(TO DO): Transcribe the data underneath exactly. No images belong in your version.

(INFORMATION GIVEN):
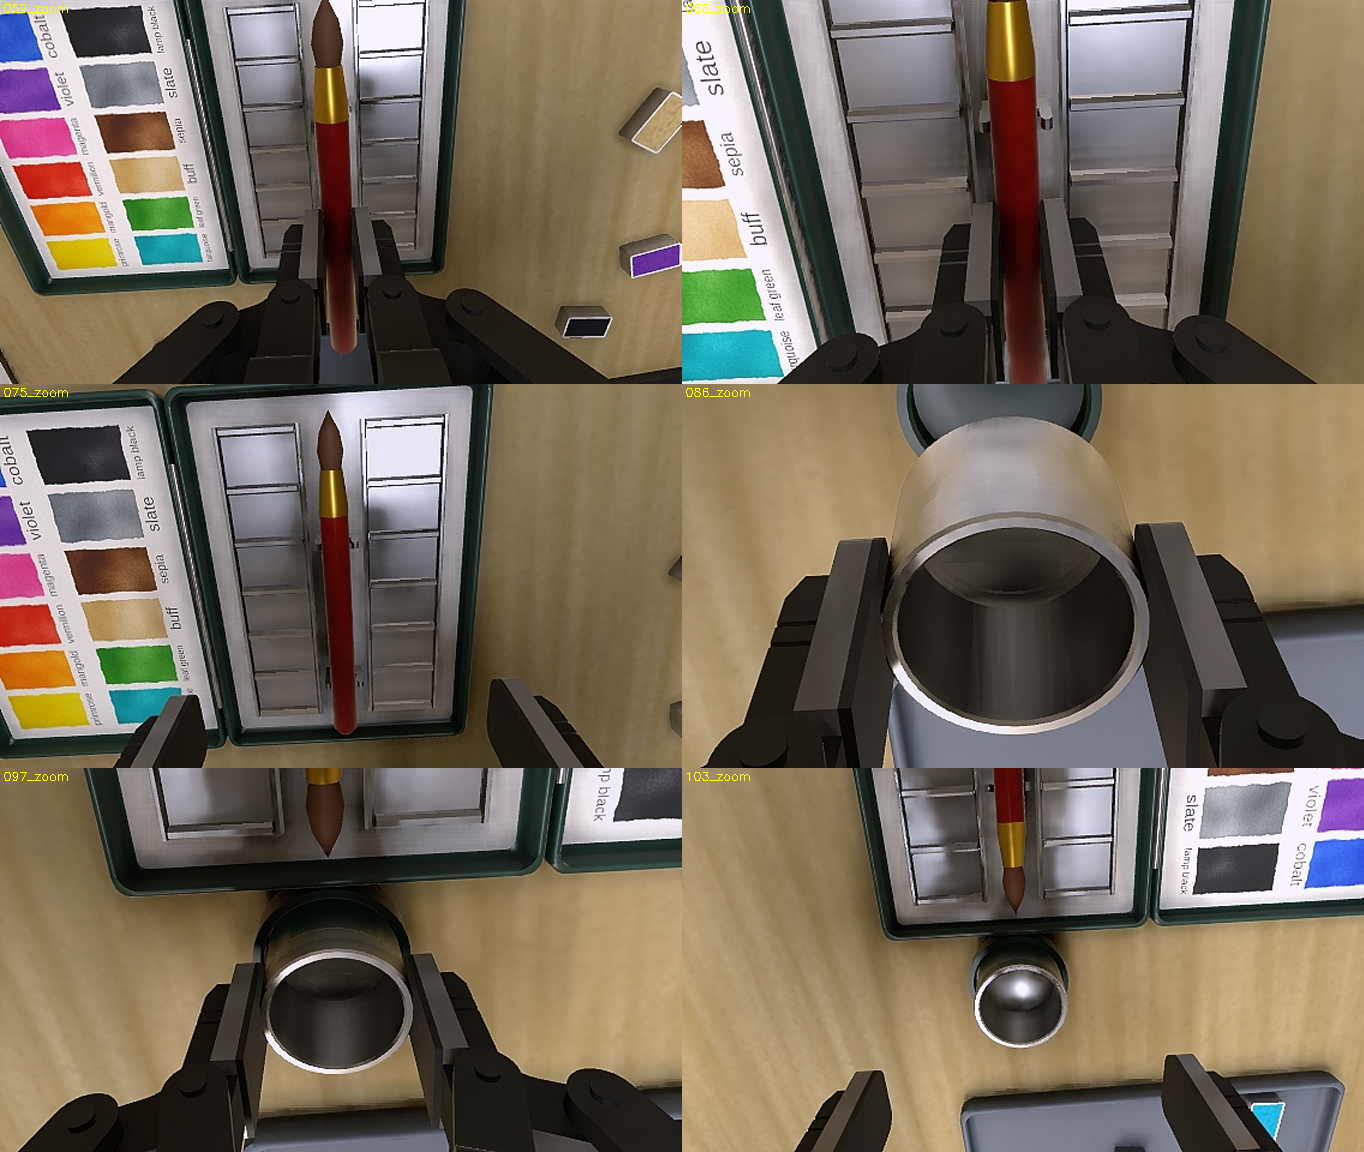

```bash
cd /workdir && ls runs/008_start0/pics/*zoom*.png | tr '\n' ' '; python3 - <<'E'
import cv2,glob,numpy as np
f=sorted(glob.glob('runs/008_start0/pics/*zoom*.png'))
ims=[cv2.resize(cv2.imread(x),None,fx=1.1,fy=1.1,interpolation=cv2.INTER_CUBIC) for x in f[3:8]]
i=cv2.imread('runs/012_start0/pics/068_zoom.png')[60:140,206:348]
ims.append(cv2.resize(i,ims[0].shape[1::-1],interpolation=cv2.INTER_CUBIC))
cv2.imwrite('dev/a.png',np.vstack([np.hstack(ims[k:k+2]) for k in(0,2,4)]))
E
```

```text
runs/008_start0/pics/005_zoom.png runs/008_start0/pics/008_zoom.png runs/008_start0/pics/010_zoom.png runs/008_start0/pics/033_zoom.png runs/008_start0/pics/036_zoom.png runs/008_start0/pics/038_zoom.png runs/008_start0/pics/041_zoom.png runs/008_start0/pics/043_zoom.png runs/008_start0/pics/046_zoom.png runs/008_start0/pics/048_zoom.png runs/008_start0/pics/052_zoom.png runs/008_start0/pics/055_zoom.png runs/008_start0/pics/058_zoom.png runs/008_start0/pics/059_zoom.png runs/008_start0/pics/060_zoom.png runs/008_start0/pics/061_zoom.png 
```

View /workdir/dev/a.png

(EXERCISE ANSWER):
```bash
cd /workdir && ls runs/008_start0/pics/*zoom*.png | tr '\n' ' '; python3 - <<'E'
import cv2,glob,numpy as np
f=sorted(glob.glob('runs/008_start0/pics/*zoom*.png'))
ims=[cv2.resize(cv2.imread(x),None,fx=1.1,fy=1.1,interpolation=cv2.INTER_CUBIC) for x in f[3:8]]
i=cv2.imread('runs/012_start0/pics/068_zoom.png')[60:140,206:348]
ims.append(cv2.resize(i,ims[0].shape[1::-1],interpolation=cv2.INTER_CUBIC))
cv2.imwrite('dev/a.png',np.vstack([np.hstack(ims[k:k+2]) for k in(0,2,4)]))
E
```

```text
runs/008_start0/pics/005_zoom.png runs/008_start0/pics/008_zoom.png runs/008_start0/pics/010_zoom.png runs/008_start0/pics/033_zoom.png runs/008_start0/pics/036_zoom.png runs/008_start0/pics/038_zoom.png runs/008_start0/pics/041_zoom.png runs/008_start0/pics/043_zoom.png runs/008_start0/pics/046_zoom.png runs/008_start0/pics/048_zoom.png runs/008_start0/pics/052_zoom.png runs/008_start0/pics/055_zoom.png runs/008_start0/pics/058_zoom.png runs/008_start0/pics/059_zoom.png runs/008_start0/pics/060_zoom.png runs/008_start0/pics/061_zoom.png 
```

View /workdir/dev/a.png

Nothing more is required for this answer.